Saturday, March 26, 2005
current state: feeling woozy..

'twas another long nite. setelah rapat selesai jam 9 malem, bima yang belon pengen pulang, putur yang emang lagi pengen jalan, dan gue yang kemaren emang lagi pengen being anywhere but home akhirnya memutuskan untuk jalan ke Citos. got there around 10 PM, ordered 3 cups of coffee, the started to discuss about the MoU. dan ternyata...MABOG! gue ga pernah menyadari kalo yang namanya bikin MoU itu asli sulit banget. every freakin' single word harus jelas artinya apa, musti jelas apa aja yang mau ditulis, jangan sampe ada repetisi poin yang mo disampein, intinya untuk jabarin poin2 apa aja yang mo kita tulis akhirnya makan waktu 2 jam. begitu kelar asli teler banget...

oh, terus ketemu intan tengleng. apparently dia tidak mengenali kami bertiga sebagai senior2nya, which is good daripada gue musti berbasa-basi buang2 senyum. dan citos emang 1 mall yang ga pernah mati mo ampe pagi juga. jam 12 kita pulang itu masih cukup rame, kalo ga inget2 bima mo ada tanding Dekan Cup pagi ini dan gue yang masih banyak banget kerjaan2 laennya, aga2 males pulang sebenernya. cuma ya gitu, nyampe rumah, tenaga lagi full banget, langsung mulai kerja lagi. jam 3 akhirnya mutusin tidur, ini bangun 10 menit yang lalu dan kepala woozy banget. ugh.


anyway, ada yang sms gue komentar kalo posting gue sebelum ini membuat gue keliatan despo banget. really???? padahal ga maksud loh. emang kemaren entah lagi ada angin apa, anak2 lagi banyak yang nge-sms gue, which in a way reminded me how i haven't seen them for a very long time. baru berasa aja kangennya. ya udah sih, gitu doang. apa salah pembawaan tulisan gue ya ampe jadi keliatan despo? o_O


Corel bikin bete. berkali-kali nge-hang pas gue lagi tengah2 nge-design buat laporan Anaperancis. terus ni pagi dah niat banget gue mo nge-print semuanya biar cepet tuntas tas tas.. ehhhhh baru sadar kalo:
1. printer gue dodol jeprut. dipake nge-print keluarnya selalu grejel-grejel, kayak yang keabisan tinta gitu.
2. printer bokap oke punya, tapi PC-nya ga punya corel draw.

AAAARRGHHH!!! >_<


now let's see.. what do i have fo finish for these 2 days..
1. the freakin' laporan anaperancis
2. tugas CIS
3. tugas SIA yang nomor duanya bikin bingung karena kok ada yang abis disesuain malah jadi negatif yah?
4. MoU untuk Al Izhar


egad. man, i'm surely back to the normal life. a life yang sedang sangat tidak sehat though. bah.
Friday, March 25, 2005
missing..
missing alot of people, especially my 2nd family. namely kyubi, yang setelah kita sms-an tadi baru sadar kalo terakhir kita ketemu ternyata been a year ago. lalu oniichan, yang terakhir ketemu udah months ago. dan dengan gantengnya pas ulang taun malah lupa gue selametin gara2 gue ga inget kalo hari itu tu tanggal 10 (maaaaaaaaaffffff....). isman & donna, yang ntah dah berapa lama ga ketemu, setaun aja sih lewat banget. andi, God knows how he's doing now. pengen ikut ke sono deh.. fuahhh..

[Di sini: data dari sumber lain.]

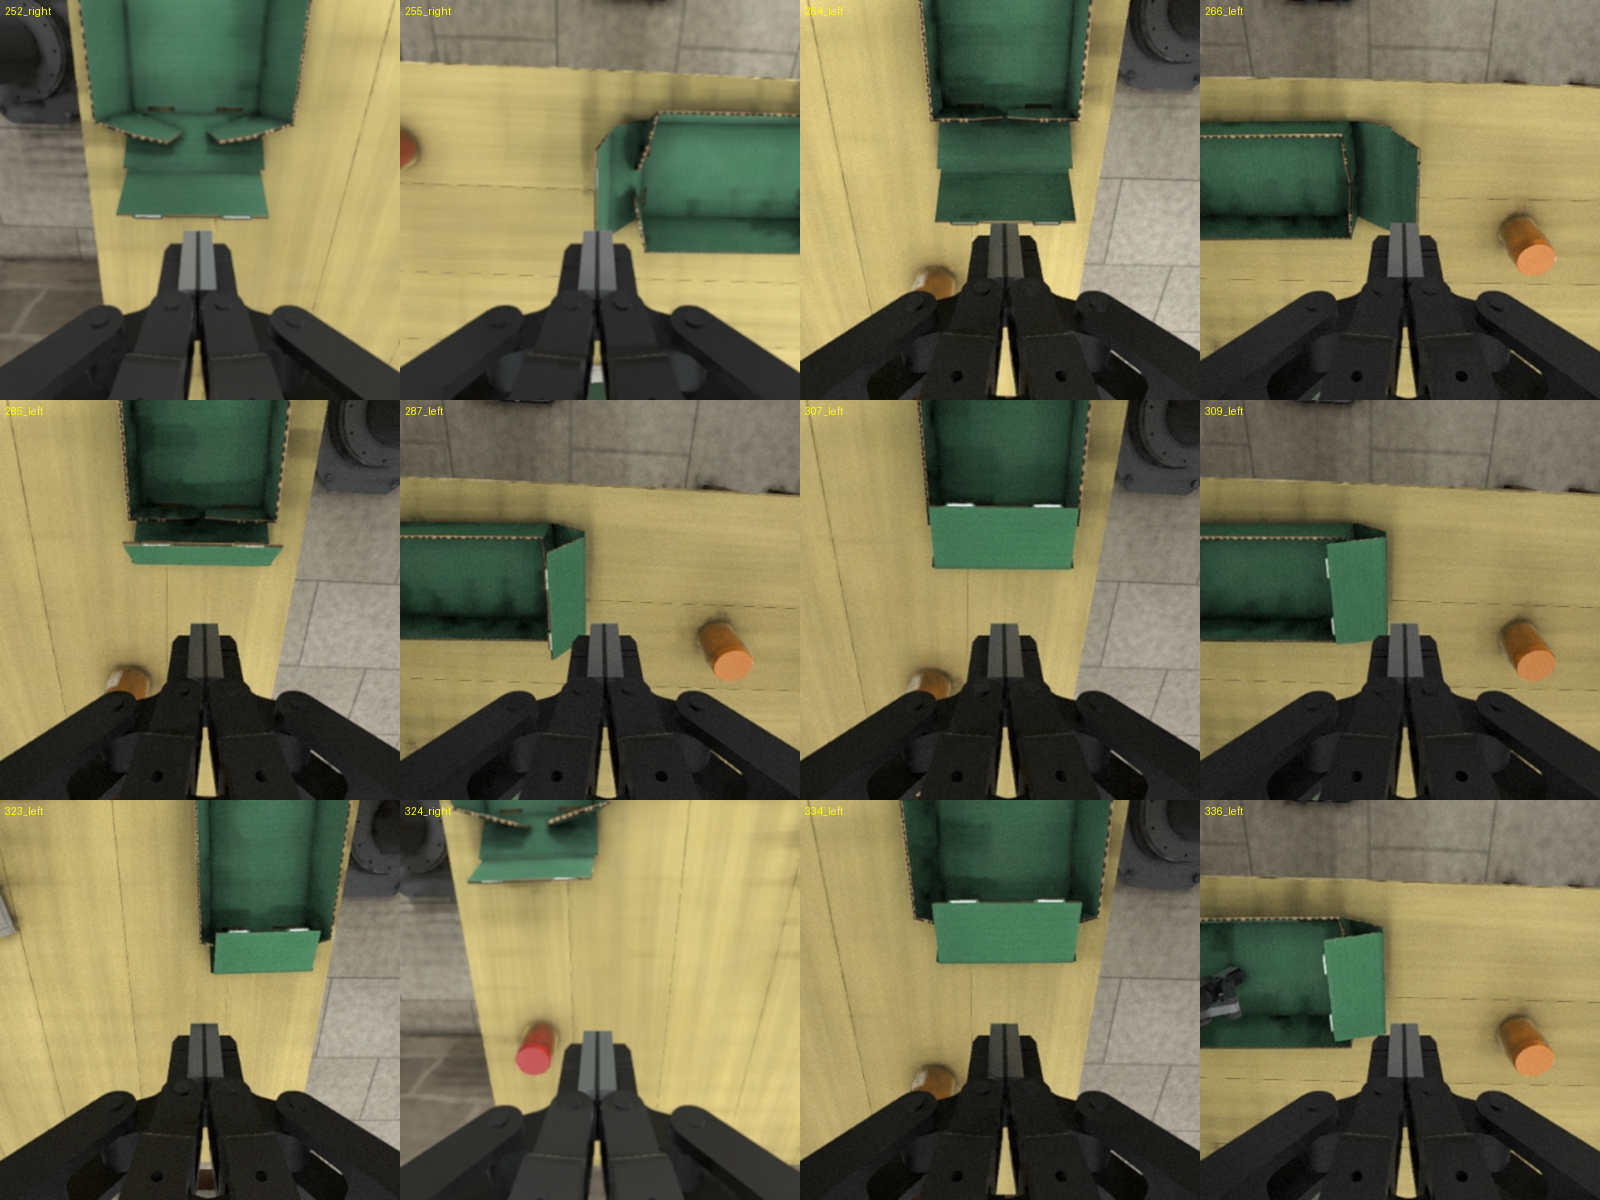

then my girl friends. tadi sms-an ama anin, baru berasa juga kalo gue dah lama banget ga ikut girls night out mereka. anin, lany, meutia, the trio yang senantiasa tidak henti2nya bergosip sama gue hehehe

then my coffee-friends, ini sih ga usah ditanya gue kangennya udah kayak paan tau. to think kalo dulu gue sempet ga maen bareng mereka, dan jadi deket banget setelah di-ditch ama my ex-bestfriend. God surely has His own way to make my life interesting.

then bayu & tara, miss the old days. really happy pas ni 2 pada lagi balik ke jakarta dan nyempetin utk pegi betiga ama gue (plus fajar yasin yg nyusul kemudian sih memang..).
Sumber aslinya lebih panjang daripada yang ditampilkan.